Prisons crisis shows how austerity has ripped the soul out of Britain

Sara Hyde


Let’s be frank, the Queen’s Speech was legislation-lite. Designed not to startle the horses, Cameron sets himself as the great social reformer – rather than admit the fact large parts of the country are on its knees because of his Government’s relentless ideological obsession with austerity.

Along with food bank queues, a housing crisis, mental health services unable to meet increasing demands comes prisons – on their knees and another manifestation of a country with its soul ripped out to “balance the books”. The marked deterioration in the already-less-than-ideal prison conditions is being covered with the fig leaf of “reform”, all espoused by a prime minister who has seemingly had a Damascene conversion on the issue this year. He laments the horrific, Dickensian state of our prisons like it is nothing to do with him.

In a less dangerous landscape, Michael Gove’s prison reforms could be an interesting start. As we are now – with fewer staff, rising violence, rampant problems of legal highs and overcrowding – they are re-arranging deck chairs on the Titanic. It’s a classic neoliberal tale of state neglect of a public institution, looking puzzled when all hell breaks loose, then absolving oneself of responsibility by devolving authority to an individual (in this case a governor) to run it in a marketised way – and then blame them in a year’s time when they haven’t fixed the broken system that’s crumbled over years.

We need systemic change.

The crisis in our prisons has been highlighted in the last few weeks, the Ministry of Justice released its Safety in Custody statistics that stated:

  • In 2010 59 people took their own lives in prison. In 2015 it was 100.
  • In 2010 no-one died in a homicide in prison. In 2015, six people were murdered in our prisons.
  • In 2010 there were 14,335 assault incidents.

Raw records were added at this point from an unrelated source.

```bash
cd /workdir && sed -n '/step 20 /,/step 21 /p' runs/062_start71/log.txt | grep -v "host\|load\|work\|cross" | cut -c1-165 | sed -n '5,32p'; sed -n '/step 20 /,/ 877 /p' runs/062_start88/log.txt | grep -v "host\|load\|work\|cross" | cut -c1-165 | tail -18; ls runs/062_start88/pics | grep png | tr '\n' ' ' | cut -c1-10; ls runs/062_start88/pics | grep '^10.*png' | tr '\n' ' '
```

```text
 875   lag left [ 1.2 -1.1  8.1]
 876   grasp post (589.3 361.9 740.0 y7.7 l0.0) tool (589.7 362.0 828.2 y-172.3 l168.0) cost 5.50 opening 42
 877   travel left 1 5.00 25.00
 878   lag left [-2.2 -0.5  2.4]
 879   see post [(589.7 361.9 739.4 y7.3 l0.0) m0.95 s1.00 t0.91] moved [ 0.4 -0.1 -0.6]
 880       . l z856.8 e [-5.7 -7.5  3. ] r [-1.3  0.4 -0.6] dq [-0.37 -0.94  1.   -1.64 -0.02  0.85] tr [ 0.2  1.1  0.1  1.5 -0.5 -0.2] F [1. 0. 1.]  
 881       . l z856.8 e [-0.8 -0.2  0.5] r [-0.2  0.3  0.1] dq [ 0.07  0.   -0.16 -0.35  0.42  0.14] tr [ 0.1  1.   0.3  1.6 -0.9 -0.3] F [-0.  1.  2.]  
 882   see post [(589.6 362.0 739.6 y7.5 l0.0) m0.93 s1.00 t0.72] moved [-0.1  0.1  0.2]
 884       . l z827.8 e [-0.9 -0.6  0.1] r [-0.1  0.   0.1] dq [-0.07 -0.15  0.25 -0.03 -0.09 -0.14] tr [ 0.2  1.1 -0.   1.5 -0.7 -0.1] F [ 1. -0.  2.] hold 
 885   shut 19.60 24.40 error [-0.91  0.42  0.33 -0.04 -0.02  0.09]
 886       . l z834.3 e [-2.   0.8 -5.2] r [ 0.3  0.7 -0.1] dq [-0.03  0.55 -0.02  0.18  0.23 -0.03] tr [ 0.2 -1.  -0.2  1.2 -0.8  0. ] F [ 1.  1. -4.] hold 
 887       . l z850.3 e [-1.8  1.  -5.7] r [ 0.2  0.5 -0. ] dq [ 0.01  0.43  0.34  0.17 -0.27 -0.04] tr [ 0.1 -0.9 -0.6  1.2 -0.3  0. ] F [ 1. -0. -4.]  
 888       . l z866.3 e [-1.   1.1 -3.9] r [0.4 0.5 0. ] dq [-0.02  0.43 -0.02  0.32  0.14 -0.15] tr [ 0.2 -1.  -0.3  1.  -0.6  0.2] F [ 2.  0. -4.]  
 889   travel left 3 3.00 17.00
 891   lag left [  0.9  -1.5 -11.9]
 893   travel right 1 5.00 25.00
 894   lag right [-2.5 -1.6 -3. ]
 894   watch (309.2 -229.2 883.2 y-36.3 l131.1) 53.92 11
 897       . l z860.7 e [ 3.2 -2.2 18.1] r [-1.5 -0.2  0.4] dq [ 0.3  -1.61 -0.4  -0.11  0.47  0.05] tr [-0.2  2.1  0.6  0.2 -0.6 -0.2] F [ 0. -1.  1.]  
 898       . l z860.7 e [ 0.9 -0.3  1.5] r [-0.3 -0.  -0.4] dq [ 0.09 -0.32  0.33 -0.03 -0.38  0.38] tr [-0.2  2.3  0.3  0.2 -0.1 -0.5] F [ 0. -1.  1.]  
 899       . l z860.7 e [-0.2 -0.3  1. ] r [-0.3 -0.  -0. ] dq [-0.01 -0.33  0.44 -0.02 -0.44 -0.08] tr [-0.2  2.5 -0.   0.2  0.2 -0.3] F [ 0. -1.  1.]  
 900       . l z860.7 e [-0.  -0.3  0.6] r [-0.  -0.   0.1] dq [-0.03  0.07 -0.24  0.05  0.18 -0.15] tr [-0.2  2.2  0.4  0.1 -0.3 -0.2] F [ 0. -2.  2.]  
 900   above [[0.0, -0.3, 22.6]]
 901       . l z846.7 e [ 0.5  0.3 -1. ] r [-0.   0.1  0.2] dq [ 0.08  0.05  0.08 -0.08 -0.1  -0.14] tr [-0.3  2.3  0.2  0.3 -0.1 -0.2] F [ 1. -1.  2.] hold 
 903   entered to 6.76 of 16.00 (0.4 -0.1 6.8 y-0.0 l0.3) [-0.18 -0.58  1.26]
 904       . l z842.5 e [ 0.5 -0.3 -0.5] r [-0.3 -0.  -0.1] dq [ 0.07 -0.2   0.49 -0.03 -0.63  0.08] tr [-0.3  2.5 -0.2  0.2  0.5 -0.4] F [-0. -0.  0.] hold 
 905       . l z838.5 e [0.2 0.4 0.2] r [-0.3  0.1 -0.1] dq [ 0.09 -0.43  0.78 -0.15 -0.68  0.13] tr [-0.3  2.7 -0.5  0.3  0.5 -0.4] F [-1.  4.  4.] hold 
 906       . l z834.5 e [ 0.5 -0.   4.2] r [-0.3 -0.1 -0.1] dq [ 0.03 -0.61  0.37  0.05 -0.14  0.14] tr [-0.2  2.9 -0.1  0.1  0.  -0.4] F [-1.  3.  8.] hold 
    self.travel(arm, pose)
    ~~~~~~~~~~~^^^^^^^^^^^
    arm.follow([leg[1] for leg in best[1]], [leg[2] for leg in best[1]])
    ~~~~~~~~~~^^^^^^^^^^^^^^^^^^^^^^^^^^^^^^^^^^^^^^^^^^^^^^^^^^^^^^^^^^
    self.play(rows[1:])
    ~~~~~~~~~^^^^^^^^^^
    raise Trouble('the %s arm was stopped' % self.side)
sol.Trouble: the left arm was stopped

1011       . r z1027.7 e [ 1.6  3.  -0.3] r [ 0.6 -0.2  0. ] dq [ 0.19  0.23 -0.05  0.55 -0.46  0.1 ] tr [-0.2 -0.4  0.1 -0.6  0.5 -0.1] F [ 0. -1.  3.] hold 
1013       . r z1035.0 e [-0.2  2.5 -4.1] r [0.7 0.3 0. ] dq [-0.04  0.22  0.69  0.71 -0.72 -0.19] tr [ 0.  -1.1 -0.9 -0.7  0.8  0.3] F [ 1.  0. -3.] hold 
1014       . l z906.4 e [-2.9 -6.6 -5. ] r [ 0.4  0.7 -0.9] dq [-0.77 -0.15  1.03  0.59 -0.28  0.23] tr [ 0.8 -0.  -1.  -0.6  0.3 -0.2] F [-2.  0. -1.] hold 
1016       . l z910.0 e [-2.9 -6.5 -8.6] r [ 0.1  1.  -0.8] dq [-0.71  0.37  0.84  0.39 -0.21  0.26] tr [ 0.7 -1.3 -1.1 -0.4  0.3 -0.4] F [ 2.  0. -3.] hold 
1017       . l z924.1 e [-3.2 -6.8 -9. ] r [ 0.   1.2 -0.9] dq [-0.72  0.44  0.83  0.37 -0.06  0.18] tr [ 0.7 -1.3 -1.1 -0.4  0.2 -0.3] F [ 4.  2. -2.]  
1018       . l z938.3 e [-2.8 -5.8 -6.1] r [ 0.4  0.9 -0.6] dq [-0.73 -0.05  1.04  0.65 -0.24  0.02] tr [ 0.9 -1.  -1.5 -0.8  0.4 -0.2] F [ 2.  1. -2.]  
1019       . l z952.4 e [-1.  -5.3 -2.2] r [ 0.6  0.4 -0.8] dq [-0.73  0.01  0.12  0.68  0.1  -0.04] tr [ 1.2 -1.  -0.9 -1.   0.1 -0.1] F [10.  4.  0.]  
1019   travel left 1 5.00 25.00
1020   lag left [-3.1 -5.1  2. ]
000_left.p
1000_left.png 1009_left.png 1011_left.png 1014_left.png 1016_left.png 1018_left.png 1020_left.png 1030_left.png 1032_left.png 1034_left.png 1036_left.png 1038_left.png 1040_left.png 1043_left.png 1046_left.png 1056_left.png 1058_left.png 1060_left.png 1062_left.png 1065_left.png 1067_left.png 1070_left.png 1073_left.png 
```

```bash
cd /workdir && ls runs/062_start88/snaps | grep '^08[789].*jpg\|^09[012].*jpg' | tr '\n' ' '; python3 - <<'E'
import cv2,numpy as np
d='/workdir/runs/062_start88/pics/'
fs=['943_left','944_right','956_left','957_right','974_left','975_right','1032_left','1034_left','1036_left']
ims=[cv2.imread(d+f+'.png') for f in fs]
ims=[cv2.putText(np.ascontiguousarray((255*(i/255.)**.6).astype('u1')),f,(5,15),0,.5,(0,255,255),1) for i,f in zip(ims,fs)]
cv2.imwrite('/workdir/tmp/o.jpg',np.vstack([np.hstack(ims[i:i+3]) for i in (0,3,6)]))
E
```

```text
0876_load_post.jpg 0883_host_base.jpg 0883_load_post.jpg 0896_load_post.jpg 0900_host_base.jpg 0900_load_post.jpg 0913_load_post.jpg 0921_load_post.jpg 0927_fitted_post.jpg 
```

In 2015, there were 20,518.

Then staff at HMP Wormwood Scrubs recently staged a walk out,  Andy Slaughter asked an urgent parliamentary question because of an incident of extreme violence there against two staff members. This hot on the heels of an awful inspection report of the prison in mid-April. The report drew attention to the fact that:

  • Almost two out of five prisoners told the inspectorate it was easy to get drugs in the prison and one in five that it was easy to get alcohol
  • Many prisoners spent almost all day, and ate their meals, doubled up in a dirty, damaged cell with an unscreened toilet. Some prisoners had improvised a toilet screen with a torn sheet and stuffed paper in broken windows to keep out the weather
  • Staff shortages meant that most prisoners did not have an offender supervisor and there was a large backlog of risk assessments
  • Since the new community rehabilitation company had taken over resettlement services, the proportion of prisoners who had accommodation on release had fallen from 95 per cent to 60 per cent.

These conditions are a breeding ground for violence and clearly stymie any chance of re-habilitation. They are not the inevitable result of ‘locking up criminals’ – staff shortages, not being engaged in purposeful activity, inability to risk assess or provide good mental health services means running prisons on a terrifying knife edge. Ideas of education, rehabilitation or space for reflection and change are exceedingly hard to come by when you don’t leave your cell. No amount of iPads are going to fix the profound need for human contact.

The same thing that’s needed inside prison to aid rehabilitation journeys is what is needed outside – the current administration provides neither. But if you look around the world there are examples that our shadow teams can learn from, or from pockets of good practice here. Even Texas now takes a different approach to incarceration, realising that traditional models of imprisonment cost too much and are ineffective. The closure of HMP Holloway this summer creates an immediate opportunity to do something bold, evidence-based, less expensive, that essentially reduces crime meaning less victims of crime. We could make our country a safer place to live rather than just holding people in cages. People in cages committing more crime, more violence, more damage to themselves, to others and to society at large: there’s nothing that smacks of the common good in our current model.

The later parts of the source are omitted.